Question

How do you find the maximum values for $f(x) = \sin x + \cos x$ ?

Answer 1

Hint: For solving this particular problem we need to differentiate the given function with respect to the independent variable that is $x$, then equate the required result to zero.

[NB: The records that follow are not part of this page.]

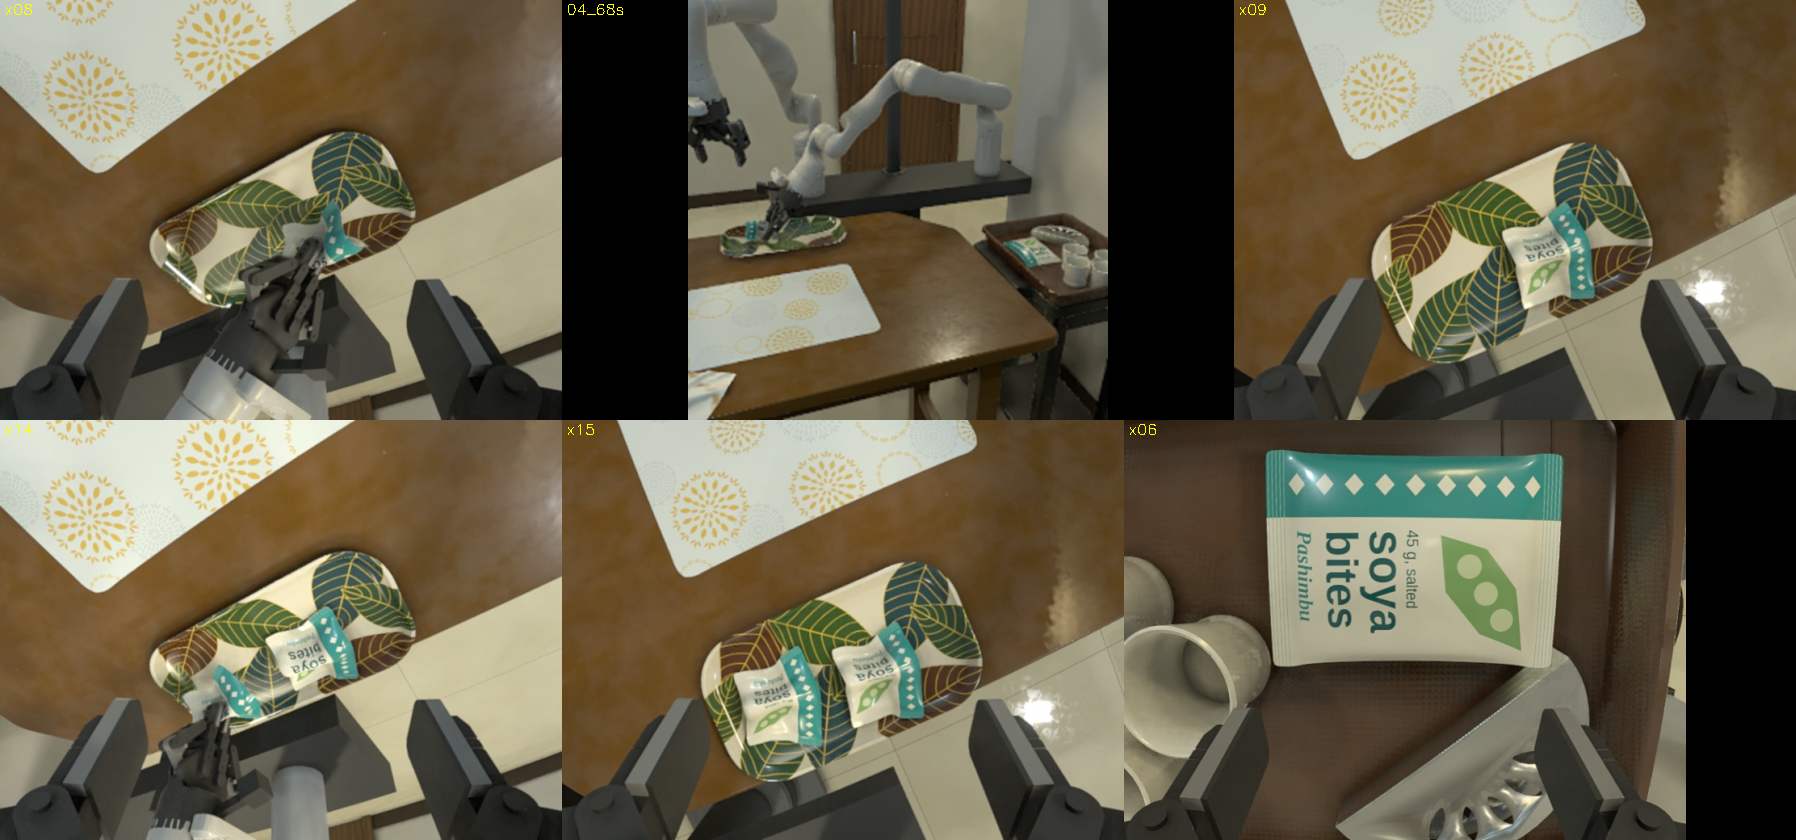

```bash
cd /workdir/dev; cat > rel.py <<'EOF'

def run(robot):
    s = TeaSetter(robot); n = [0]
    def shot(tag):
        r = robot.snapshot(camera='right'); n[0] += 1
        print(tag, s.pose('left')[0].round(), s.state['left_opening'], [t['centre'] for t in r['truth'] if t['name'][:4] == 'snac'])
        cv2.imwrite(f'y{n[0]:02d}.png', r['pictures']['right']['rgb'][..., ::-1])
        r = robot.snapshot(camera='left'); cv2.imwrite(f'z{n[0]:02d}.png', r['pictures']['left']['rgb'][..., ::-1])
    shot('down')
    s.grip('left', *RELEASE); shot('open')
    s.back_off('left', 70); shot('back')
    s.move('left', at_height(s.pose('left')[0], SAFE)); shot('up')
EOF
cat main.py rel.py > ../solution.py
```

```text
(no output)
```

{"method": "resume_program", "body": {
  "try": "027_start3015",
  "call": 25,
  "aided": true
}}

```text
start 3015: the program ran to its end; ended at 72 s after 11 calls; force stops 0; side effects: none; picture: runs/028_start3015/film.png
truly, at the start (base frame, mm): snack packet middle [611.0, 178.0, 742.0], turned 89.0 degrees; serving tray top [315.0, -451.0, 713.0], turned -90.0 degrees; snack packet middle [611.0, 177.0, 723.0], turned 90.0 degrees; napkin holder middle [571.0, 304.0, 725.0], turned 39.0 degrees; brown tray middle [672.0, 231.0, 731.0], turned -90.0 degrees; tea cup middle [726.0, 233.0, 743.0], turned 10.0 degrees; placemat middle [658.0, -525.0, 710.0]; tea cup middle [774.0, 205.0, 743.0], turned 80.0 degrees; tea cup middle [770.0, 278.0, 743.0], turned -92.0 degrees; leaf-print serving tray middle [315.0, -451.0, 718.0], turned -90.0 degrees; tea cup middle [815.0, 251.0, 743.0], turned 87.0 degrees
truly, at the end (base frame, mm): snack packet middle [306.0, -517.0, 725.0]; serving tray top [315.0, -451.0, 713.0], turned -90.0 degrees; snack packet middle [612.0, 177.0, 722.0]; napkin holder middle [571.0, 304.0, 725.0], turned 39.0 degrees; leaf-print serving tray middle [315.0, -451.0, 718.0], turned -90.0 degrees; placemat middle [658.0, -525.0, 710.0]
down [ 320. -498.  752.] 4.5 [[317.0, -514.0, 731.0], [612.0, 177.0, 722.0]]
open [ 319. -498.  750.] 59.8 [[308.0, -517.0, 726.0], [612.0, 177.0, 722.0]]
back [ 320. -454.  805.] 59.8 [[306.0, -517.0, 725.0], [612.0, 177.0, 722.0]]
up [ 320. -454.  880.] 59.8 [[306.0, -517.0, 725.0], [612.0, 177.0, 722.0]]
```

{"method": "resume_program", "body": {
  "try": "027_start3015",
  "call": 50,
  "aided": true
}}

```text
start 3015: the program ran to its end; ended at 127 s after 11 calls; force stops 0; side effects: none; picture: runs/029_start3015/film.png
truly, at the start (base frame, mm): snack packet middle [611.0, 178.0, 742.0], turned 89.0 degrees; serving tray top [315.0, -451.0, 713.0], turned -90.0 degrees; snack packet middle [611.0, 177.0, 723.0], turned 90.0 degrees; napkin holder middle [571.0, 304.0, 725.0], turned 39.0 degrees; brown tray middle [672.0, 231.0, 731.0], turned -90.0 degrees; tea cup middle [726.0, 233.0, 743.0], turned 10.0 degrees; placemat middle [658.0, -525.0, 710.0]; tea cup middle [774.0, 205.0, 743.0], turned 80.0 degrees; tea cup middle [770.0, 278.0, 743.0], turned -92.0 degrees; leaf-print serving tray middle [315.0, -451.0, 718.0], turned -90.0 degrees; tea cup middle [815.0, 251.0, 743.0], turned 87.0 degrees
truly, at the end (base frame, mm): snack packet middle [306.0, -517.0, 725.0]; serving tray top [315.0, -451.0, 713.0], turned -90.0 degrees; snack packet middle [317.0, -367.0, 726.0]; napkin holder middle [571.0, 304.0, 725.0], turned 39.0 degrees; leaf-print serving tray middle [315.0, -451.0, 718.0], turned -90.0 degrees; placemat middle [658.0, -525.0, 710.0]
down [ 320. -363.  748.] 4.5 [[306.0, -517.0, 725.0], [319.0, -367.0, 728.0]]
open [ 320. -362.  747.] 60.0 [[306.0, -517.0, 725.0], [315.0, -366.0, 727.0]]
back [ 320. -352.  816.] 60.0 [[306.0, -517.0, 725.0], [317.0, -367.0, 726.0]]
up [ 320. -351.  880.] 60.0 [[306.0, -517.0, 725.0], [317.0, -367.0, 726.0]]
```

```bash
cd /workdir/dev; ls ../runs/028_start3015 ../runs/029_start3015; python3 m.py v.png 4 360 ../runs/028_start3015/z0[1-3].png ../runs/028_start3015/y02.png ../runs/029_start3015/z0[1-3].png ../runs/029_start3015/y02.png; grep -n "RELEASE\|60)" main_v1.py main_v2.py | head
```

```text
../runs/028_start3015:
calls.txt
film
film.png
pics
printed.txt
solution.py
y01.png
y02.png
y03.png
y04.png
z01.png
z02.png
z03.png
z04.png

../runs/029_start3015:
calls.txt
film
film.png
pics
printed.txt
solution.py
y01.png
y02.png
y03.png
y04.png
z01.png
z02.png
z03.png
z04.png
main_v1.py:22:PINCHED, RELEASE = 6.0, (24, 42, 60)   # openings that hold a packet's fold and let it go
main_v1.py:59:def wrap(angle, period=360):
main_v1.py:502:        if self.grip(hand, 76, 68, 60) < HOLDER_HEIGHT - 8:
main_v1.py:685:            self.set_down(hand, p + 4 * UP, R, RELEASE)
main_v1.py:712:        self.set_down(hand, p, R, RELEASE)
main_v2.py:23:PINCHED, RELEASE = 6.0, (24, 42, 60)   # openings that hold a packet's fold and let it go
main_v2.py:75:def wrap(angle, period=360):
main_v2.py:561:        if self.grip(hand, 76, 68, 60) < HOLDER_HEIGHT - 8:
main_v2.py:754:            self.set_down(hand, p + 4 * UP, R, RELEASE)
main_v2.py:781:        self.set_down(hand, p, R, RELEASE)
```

By Solving the equation, we get the values for $x$. Substitute the values in the second derivative of the given function. If the result after substitution is less than zero . Then you have to consider it as the maximum point, and if you get the result greater than zero, you have to consider it as minimum.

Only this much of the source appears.